Do ideału brakuje mu Z3740, 2GB ram i jakiegoś małego SSD-a 64GB (nie mówię o karcie pamięci) no i jakby jeszcze dali 1200×800 to był by prawdziwy killer ;). Generalnie świetny jest.
Nie zgodzę się. Gladzik jest fa tal ny. Gorszego nie mogli zrobić. Nieprecyzyjny, zawiesza się. Po 3 miesiącach, połączenie z dockiem nie kontaktuje za dobrze. Traci połączenie i trzeba docisnac, a przy korzystaniu z hdd strach go dotknąć, żeby się nie rozłączyć. Klawiatura zdecydowanie za mala. Malenkie przyciski powodują ze wciska się więcej niż jeden.
Kąty widzenia w poziomie są dalekie od topowych ips.

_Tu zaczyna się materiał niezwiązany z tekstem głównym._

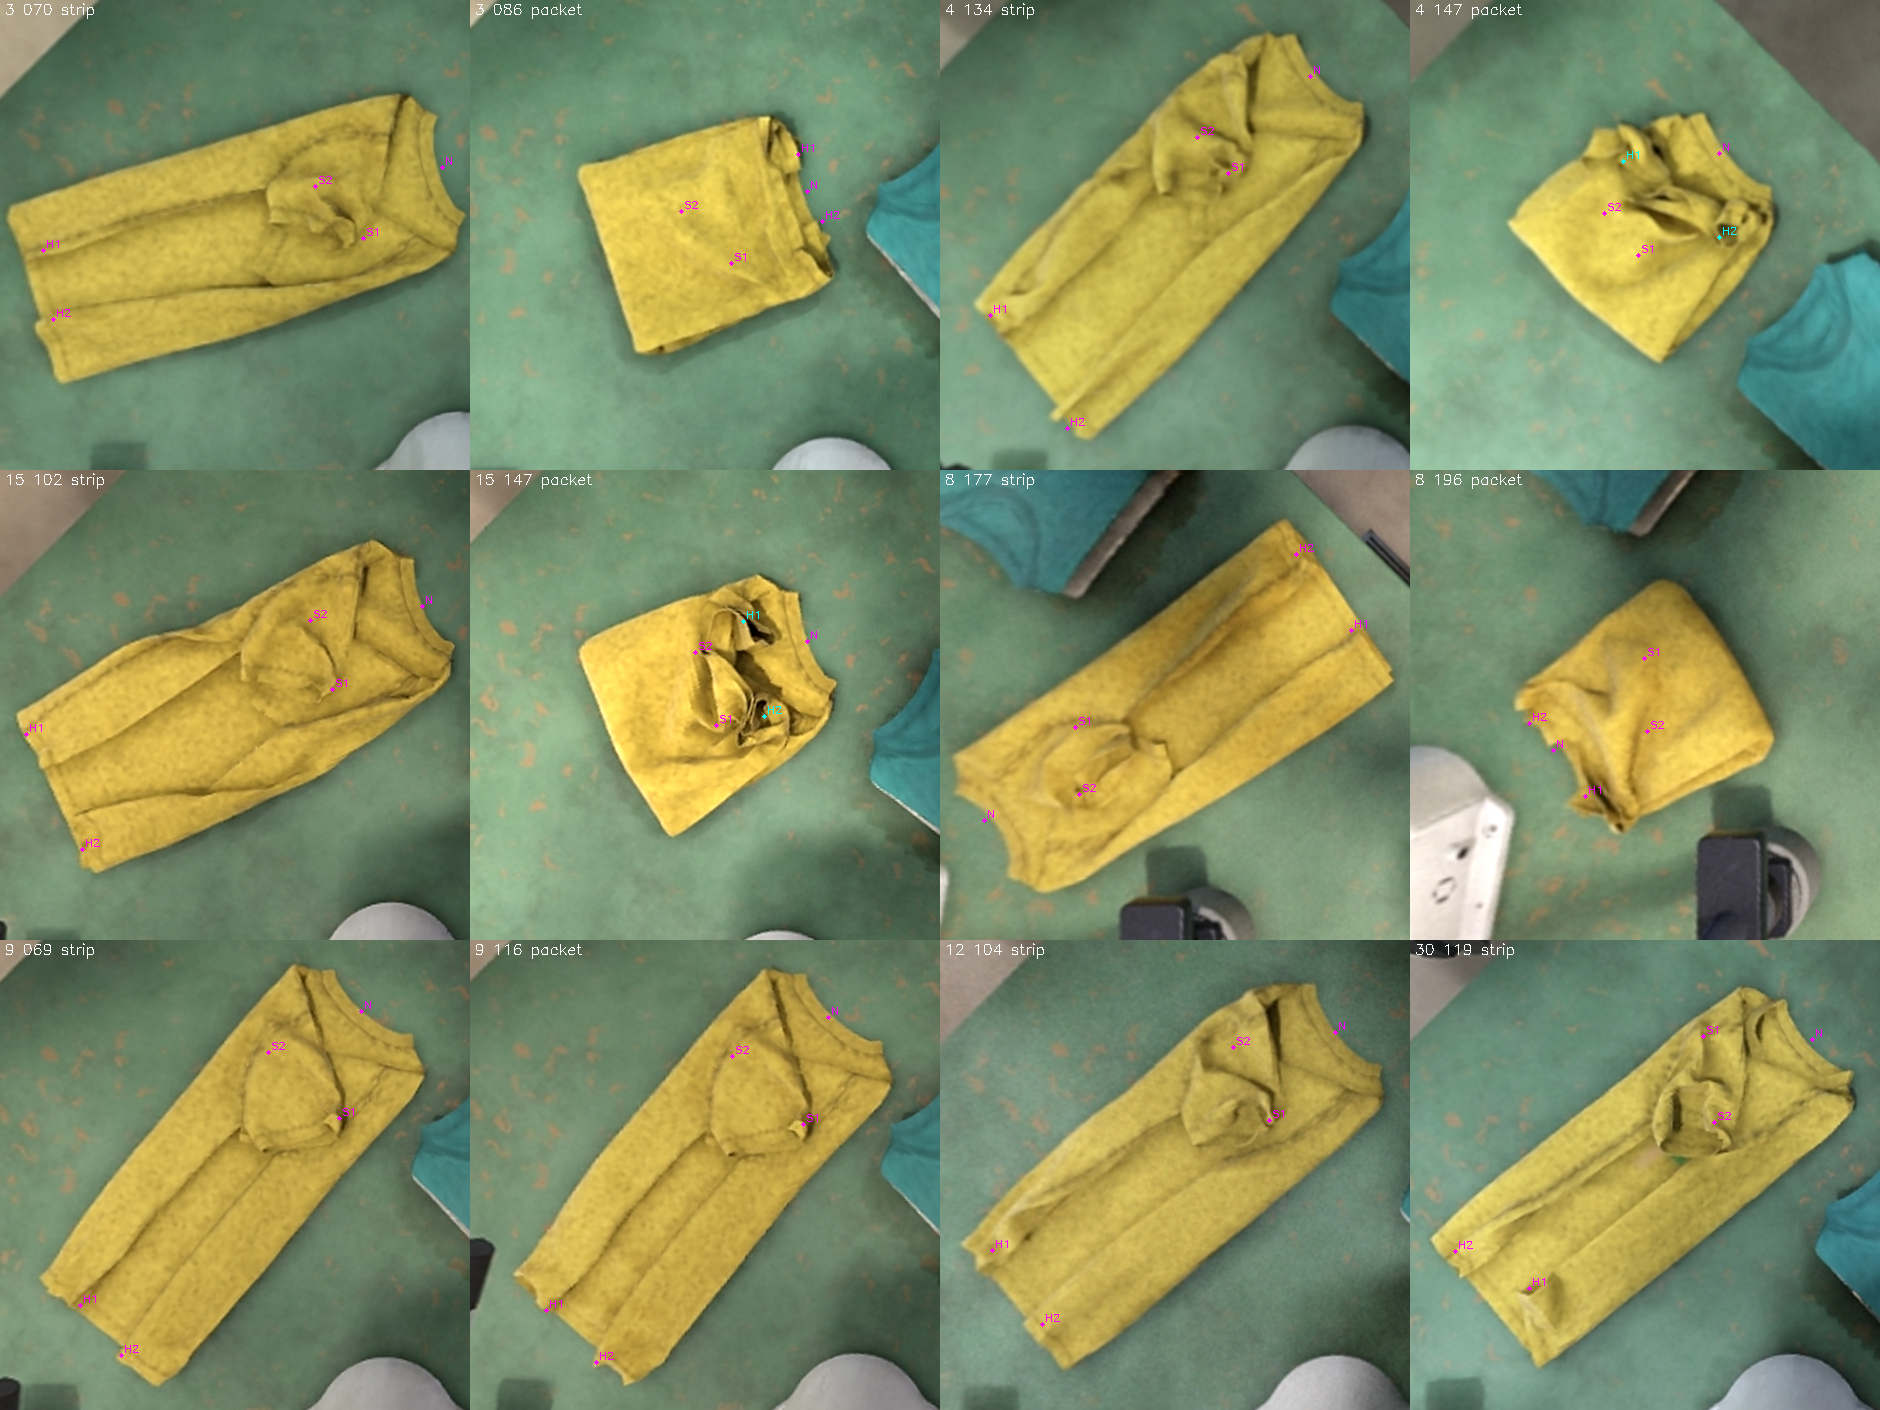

Do wad doliczylbym też brak GPS, oraz jeden port usb standardowy.Rozumiem, ze jak korzystam z tego jako netbook to mysz zajmuje mi jedyny port usb i na tym sie konczy.Zeby przeniesc pliki na pendriva musze wyciagnac nano odbiornik.
wygląda solidnie
To nie jest sprzęt do poważniejszych zastosowań. Dyskwalifikuje go refleksujący wyświetlacz i rozdzielczość dla niedowidzących.
Jeżeli ty przy rozdzielczosci hd na 10 calach czegos niedowidzisz, to ty faktycznie lepiej idz do okulisty. Być może, w przeciwieństwie do wypowiadających się tu osób, miałem ten sprzęt w rękach i ekran uważam za bardzo ostry, wyraźny, o dobrym nasyceniu kolorów, jedyne czego mozna się czepiać to małej jasności maksymalnej, co i tak przeszkadza tylko w słoneczny dzień na zewnątrz. Świetny stosunek ceny do parametrów. Aluminium nie uświadczysz ale to sprzet za 1,5 tys, a oferuje mozliwosci wieksze niz samsungi taby pro po 2 tys. Klawiatura bardzo wygodna, no i jest wersja z 500 gb pamieci. Za tą cenę mogę tylko powiedzieć, że to naprawdę dobra robota.